I am an Associate Professor in English literature at the Department of Language Studies. I teach courses in literature, cultural studies, academic writing and language proficiency at all levels.

Educational qualifications: Recognised university teacher

Works at

Affiliation
Associate professor at Department of Language Studies Section: English
Location
A, Humanisthuset, korridor HUM.J.2 Umeå universitet, 901 87 Umeå

Research Interests
My research interests include:
-how fictional texts imagine and explore relationships between humans and non-humans, in part as a means of interrogating the limits of traditional human-centered modes of viewing the world
-the processes involved in reading, fan response or other uses of fiction (examined in particular via the cognitive concept of Theory of Mind and the individual or collective creation of storyworlds)
-the conventions, tendencies and 'rules' of genre fictions (e.g. Gothic and science fiction), including how different media forms adapt such rules
-the narrative poetics of identity formation, including socially imposed identities
-how meaning is created when texts reference other texts through allusion, adaptation, etc.

Previous Research
My previous research has focused on several of these main interests. I investigate audience strategies and narrative patterns in different genres and media such as horror roleplaying games in "Playing with the Mythos" (2007).
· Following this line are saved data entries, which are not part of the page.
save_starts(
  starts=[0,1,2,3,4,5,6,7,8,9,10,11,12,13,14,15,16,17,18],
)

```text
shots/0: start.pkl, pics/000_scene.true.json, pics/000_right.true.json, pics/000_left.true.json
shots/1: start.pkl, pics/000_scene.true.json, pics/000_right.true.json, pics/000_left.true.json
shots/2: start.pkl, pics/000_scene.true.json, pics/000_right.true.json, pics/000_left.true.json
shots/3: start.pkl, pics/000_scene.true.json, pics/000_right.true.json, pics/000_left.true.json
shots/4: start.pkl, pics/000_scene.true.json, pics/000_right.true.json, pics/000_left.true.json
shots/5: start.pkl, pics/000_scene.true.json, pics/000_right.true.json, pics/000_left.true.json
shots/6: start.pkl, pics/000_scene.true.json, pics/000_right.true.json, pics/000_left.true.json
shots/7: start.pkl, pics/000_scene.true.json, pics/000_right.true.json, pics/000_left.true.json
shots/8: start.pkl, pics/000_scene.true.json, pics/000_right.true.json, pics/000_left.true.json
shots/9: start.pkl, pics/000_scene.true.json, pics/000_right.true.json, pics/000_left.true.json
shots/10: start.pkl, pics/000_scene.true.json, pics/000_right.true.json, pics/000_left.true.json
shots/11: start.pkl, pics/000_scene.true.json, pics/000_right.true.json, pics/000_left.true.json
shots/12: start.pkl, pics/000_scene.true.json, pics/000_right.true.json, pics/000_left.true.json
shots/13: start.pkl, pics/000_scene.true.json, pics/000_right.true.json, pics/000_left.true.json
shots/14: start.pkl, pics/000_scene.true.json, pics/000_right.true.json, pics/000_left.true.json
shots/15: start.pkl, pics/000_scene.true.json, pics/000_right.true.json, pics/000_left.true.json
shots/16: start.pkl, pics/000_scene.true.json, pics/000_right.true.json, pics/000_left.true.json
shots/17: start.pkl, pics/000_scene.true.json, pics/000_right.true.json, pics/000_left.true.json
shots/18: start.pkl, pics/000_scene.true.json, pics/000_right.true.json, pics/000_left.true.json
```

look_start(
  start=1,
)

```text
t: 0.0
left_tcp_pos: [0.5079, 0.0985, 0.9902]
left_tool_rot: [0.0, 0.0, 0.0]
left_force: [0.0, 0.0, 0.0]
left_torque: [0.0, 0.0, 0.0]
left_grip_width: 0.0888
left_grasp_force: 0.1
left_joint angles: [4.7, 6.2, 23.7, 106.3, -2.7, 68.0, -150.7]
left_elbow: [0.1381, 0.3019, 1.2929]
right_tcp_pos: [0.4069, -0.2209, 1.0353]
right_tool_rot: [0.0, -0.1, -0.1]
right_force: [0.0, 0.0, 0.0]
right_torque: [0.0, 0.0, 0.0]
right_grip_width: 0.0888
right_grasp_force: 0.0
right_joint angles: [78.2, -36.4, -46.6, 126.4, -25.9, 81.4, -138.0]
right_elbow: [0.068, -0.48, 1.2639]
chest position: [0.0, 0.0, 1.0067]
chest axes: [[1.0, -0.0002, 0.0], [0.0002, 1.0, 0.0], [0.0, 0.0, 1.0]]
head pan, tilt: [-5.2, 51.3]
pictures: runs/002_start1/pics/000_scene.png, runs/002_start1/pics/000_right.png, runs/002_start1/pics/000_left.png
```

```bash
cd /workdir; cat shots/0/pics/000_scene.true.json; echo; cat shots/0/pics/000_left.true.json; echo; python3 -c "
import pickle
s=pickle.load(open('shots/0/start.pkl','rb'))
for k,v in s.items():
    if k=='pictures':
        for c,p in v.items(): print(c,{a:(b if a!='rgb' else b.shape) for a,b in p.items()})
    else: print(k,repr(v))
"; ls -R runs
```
I took a similar approach in my doctoral dissertation, The Gothic in Contemporary Interactive Fictions (2010), in which I examine how the poetics of literary Gothic conventions, tropes and elements are specifically reinvented in four contemporary interactive fictions. The wholly text-based works are Nevermore (2000) by Nate Cull, Anchorhead (1998) by Michael S. Gentry, Madam Spider's Web (2006) by Sara Dee and Slouching Towards Bedlam (2003) by Star C. Foster and Daniel Ravipinto. As several of these works are highly intertextual I also discuss fiction written by Edgar Allan Poe, H. P. Lovecraft and Bram Stoker. Central topics include the intersection of postmodernism and the Gothic, the digital poetics of Gothic conventions and contemporary conceptions of subjectivity. I continue to explore aspects of player experience, character subjectivity and digital poetics in Slouching from a non-Gothic perspective in "Epistemological Rupture and the Gothic Sublime in Slouching Towards Bedlam" (2012).

In two articles on the science fiction television series Battlestar Galactica (broadcast 2003-2009), I further explore questions of character subjectivity. In one article I specifically investigate these via aspects of narrative logic ("Utopia, Relationality and Ecology: Resurrecting the Natural in Battlestar Galactica" 2012) and in another article I consider the social, gendered construction of monstosity ("Making Starbuck Monstrous: The Poetics of Othering in Battlestar Galactica" 2014).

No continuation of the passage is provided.